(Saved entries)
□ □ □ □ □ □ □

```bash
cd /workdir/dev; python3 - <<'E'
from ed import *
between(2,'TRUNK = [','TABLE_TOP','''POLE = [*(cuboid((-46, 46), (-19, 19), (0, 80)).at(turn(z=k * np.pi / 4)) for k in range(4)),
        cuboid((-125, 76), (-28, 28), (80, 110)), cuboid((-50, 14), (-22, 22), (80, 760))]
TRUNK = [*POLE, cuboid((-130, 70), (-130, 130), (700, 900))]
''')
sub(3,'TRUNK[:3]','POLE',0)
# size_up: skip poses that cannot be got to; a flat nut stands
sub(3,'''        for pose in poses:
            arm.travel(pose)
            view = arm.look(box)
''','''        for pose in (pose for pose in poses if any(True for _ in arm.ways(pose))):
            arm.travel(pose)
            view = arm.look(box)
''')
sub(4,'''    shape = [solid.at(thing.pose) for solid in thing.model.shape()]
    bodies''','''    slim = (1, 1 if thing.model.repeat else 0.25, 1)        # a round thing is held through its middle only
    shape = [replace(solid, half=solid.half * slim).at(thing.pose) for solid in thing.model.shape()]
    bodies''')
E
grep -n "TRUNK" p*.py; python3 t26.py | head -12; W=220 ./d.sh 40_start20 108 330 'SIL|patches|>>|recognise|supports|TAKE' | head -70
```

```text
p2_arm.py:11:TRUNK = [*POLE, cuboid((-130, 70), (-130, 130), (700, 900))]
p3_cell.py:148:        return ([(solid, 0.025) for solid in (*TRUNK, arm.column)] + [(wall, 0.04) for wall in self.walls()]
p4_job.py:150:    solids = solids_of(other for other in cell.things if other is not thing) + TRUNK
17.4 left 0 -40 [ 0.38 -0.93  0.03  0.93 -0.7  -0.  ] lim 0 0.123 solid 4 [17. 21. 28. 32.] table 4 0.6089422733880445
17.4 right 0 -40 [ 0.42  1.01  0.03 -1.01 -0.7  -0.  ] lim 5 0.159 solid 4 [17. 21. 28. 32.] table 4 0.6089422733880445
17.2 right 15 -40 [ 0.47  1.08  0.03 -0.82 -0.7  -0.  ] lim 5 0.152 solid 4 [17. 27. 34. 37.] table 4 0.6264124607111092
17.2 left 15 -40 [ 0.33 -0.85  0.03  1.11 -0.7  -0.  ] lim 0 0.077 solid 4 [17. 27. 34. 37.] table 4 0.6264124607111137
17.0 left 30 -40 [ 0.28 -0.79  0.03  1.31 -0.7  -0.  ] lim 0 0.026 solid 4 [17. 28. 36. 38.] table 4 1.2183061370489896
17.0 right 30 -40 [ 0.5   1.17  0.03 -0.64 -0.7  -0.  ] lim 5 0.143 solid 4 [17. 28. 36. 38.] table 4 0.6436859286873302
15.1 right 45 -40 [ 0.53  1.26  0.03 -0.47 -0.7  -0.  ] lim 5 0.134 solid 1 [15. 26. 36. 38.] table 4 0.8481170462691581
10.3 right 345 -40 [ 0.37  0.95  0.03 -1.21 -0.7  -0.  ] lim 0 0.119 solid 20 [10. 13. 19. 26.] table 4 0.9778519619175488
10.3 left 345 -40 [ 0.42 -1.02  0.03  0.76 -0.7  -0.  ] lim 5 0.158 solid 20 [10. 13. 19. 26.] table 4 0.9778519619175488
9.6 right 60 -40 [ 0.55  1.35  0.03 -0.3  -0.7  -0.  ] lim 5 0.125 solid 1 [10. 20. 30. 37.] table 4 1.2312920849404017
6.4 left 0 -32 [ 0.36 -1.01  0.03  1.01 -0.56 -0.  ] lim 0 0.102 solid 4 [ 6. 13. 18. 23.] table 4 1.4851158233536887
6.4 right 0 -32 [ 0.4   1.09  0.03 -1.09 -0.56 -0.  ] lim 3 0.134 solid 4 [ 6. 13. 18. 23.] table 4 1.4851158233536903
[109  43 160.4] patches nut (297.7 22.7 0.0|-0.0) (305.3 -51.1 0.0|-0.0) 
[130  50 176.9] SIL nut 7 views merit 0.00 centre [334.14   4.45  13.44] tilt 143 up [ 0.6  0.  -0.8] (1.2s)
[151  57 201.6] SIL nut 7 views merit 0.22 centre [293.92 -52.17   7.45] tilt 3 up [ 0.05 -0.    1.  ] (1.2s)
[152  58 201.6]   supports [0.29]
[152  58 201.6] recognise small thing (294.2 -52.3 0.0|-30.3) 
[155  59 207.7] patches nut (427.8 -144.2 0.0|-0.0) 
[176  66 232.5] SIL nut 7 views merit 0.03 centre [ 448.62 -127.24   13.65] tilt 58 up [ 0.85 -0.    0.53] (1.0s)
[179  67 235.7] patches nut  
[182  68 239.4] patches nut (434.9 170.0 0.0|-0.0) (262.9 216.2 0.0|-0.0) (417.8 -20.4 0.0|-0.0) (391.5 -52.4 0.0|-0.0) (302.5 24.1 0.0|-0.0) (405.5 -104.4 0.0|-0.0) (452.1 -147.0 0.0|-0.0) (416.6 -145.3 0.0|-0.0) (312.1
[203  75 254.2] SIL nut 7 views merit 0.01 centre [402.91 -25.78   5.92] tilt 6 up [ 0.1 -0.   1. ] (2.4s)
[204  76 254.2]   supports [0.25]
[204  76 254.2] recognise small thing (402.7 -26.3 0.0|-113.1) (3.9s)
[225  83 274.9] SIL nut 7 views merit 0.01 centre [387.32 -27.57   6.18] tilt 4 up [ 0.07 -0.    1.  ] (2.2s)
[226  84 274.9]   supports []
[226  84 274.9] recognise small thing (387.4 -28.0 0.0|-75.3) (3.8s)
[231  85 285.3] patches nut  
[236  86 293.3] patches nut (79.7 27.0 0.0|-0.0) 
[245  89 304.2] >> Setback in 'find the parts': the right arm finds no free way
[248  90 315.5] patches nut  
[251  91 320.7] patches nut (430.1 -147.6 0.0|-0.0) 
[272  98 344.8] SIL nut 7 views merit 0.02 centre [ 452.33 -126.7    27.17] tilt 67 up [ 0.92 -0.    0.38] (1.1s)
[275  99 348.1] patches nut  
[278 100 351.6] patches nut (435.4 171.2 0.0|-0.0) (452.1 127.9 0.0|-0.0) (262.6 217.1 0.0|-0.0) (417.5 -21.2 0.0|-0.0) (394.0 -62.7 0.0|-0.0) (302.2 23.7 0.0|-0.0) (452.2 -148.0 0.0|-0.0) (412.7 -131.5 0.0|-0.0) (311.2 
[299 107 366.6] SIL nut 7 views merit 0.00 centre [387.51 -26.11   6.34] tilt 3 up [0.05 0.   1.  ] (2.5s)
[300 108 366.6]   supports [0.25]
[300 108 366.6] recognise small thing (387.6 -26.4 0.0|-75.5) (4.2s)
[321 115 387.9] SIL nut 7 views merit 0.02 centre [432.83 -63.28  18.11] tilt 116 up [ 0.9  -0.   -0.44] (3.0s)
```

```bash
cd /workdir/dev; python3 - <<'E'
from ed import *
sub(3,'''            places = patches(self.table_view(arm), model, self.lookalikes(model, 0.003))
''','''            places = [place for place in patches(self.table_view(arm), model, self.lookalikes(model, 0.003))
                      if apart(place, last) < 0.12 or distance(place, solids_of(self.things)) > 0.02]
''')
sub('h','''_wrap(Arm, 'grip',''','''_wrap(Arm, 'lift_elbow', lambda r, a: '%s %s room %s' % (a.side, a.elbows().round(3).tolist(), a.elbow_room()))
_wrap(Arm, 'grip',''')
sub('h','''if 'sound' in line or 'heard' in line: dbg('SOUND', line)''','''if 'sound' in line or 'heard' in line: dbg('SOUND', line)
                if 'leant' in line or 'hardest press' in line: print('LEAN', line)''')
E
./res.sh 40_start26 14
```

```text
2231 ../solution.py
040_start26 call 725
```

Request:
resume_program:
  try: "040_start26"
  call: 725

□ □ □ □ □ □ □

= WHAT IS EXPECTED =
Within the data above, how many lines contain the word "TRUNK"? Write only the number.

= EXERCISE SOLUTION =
7